Smith Andrew M, Sewell Gavin W, Levine Adam P, Chew Thean S, Dunne Jenny, O'Shea Nuala R, Smith Philip J, Harrison Penelope J, Macdonald Carol M, Bloom Stuart L, Segal Anthony W
Microbial Diseases, Eastman Dental Institute, University College London, London, UK.
Immunology. 2015 Jan;144(1):45-55. doi: 10.1111/imm.12338.
Crohn's disease (CD) is a complex and highly heterogeneous chronic inflammatory disorder, primarily affecting the gastrointestinal tract. Genetic and functional studies have highlighted a key role for innate immunity in its pathogenesis. Profound systemic defects in innate immunity and acute inflammation are understood to result in markedly delayed clearance of bacteria from the tissues, leading to local chronic granulomatous inflammation and compensatory adaptive immunological changes. Macrophages, key orchestrators of acute inflammation, are likely to play an important role in the initial impaired innate immune response. Monocyte-derived macrophages from CD patients stimulated with Escherichia coli were shown to release attenuated levels of tumour necrosis factor and interferon-γ with normal secretion of interleukin-8 (IL-8), IL-10 and IL-6. In controls, the secretion of these cytokines was strongly positively correlated, which was not seen with CD macrophages. The transcriptomes of CD and control macrophages were examined in an attempt to understand the molecular basis of this defect. There were no differentially expressed genes identified between the two groups, consistent with genetic heterogeneity; however, a number of molecules were found to be under-expressed in subgroups of CD patients. The most common of these was optineurin (OPTN) which was under-expressed in approximately 10% of the CD patients. Reduced OPTN expression coincided with lower intracellular protein levels and diminished cytokine secretion after bacterial stimulation both in the patients and with small interfering RNA knockdown in THP-1 cells. Identifying and studying subgroups of patients with shared defective gene expression could aid our understanding of the mechanisms underlying highly heterogeneous diseases such as CD.

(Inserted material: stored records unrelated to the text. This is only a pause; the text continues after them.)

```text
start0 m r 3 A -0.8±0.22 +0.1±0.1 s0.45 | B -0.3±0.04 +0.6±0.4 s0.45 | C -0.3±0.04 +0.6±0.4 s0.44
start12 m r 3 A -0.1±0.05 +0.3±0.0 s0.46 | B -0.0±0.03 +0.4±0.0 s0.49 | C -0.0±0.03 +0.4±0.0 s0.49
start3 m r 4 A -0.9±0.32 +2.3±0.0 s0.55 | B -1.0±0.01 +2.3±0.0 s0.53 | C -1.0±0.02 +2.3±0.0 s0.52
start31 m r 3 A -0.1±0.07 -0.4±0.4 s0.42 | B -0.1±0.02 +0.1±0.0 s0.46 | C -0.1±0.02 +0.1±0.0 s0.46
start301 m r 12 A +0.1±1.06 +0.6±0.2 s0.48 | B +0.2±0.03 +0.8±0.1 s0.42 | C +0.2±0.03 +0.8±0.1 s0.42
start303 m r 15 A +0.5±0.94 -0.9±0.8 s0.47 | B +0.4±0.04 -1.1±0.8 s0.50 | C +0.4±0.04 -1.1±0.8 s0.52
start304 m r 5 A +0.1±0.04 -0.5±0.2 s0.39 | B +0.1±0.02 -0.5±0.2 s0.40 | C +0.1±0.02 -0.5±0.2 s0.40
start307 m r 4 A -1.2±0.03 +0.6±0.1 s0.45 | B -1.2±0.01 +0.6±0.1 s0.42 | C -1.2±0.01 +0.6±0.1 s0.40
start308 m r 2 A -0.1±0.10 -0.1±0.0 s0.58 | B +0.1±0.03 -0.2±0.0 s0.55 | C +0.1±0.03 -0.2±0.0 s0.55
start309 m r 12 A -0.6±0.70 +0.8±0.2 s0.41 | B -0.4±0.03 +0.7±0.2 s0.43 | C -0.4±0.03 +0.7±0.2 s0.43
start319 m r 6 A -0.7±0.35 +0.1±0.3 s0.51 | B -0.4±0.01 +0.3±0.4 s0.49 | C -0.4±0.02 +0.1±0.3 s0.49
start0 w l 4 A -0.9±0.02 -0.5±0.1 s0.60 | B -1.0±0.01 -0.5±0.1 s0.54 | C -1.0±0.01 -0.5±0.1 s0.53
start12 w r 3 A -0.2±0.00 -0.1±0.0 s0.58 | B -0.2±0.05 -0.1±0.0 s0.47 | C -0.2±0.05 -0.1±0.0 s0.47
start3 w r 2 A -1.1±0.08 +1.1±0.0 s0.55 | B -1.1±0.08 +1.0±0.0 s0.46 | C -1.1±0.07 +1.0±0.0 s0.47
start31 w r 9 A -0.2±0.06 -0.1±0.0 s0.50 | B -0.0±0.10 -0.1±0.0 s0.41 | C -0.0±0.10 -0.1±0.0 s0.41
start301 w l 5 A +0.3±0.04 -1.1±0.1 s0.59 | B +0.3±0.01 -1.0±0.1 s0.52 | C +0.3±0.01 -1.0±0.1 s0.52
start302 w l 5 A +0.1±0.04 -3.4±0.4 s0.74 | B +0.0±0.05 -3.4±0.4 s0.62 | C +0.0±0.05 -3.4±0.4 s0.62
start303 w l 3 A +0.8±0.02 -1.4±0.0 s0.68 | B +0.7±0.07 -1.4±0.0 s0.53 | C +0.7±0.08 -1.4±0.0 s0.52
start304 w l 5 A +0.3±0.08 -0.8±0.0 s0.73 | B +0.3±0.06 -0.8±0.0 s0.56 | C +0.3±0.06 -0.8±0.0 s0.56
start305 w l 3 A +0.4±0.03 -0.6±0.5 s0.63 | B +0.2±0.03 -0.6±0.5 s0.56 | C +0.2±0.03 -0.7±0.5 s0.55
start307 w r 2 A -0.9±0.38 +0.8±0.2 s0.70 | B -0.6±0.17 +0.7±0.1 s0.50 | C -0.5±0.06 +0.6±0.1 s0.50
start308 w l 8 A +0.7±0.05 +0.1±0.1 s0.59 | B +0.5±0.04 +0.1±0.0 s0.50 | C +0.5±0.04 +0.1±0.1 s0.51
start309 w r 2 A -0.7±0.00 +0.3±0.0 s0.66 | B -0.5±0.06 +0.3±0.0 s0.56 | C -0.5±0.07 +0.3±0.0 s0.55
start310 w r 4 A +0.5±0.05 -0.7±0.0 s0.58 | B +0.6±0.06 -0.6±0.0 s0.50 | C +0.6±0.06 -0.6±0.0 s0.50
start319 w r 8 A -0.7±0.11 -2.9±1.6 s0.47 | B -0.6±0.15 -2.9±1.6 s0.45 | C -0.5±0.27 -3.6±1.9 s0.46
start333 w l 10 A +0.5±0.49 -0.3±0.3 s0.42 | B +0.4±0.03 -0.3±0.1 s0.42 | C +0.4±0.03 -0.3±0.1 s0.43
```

克罗恩病(CD)是一种复杂且高度异质性的慢性炎症性疾病,主要累及胃肠道。基因和功能研究突显了固有免疫在其发病机制中的关键作用。固有免疫和急性炎症方面的严重全身性缺陷被认为会导致细菌从组织中的清除明显延迟,进而引发局部慢性肉芽肿性炎症和代偿性适应性免疫变化。巨噬细胞是急性炎症的关键协调者,可能在初始受损的固有免疫反应中发挥重要作用。用大肠杆菌刺激CD患者的单核细胞衍生巨噬细胞后,发现其肿瘤坏死因子和干扰素-γ的释放水平降低,而白细胞介素-8(IL-8)、IL-10和IL-6的分泌正常。在对照组中,这些细胞因子的分泌呈强正相关,而CD巨噬细胞则未出现这种情况。对CD和对照巨噬细胞的转录组进行了检测,以试图了解这种缺陷的分子基础。两组之间未发现差异表达基因,这与基因异质性一致;然而,发现一些分子在CD患者亚组中表达下调。其中最常见的是发动蛋白(OPTN),约10%的CD患者中其表达下调。在患者以及经小干扰RNA敲低的THP-1细胞中,OPTN表达降低与细菌刺激后细胞内蛋白质水平降低和细胞因子分泌减少同时出现。识别和研究具有共同缺陷基因表达的患者亚组有助于我们理解诸如CD等高度异质性疾病的潜在机制。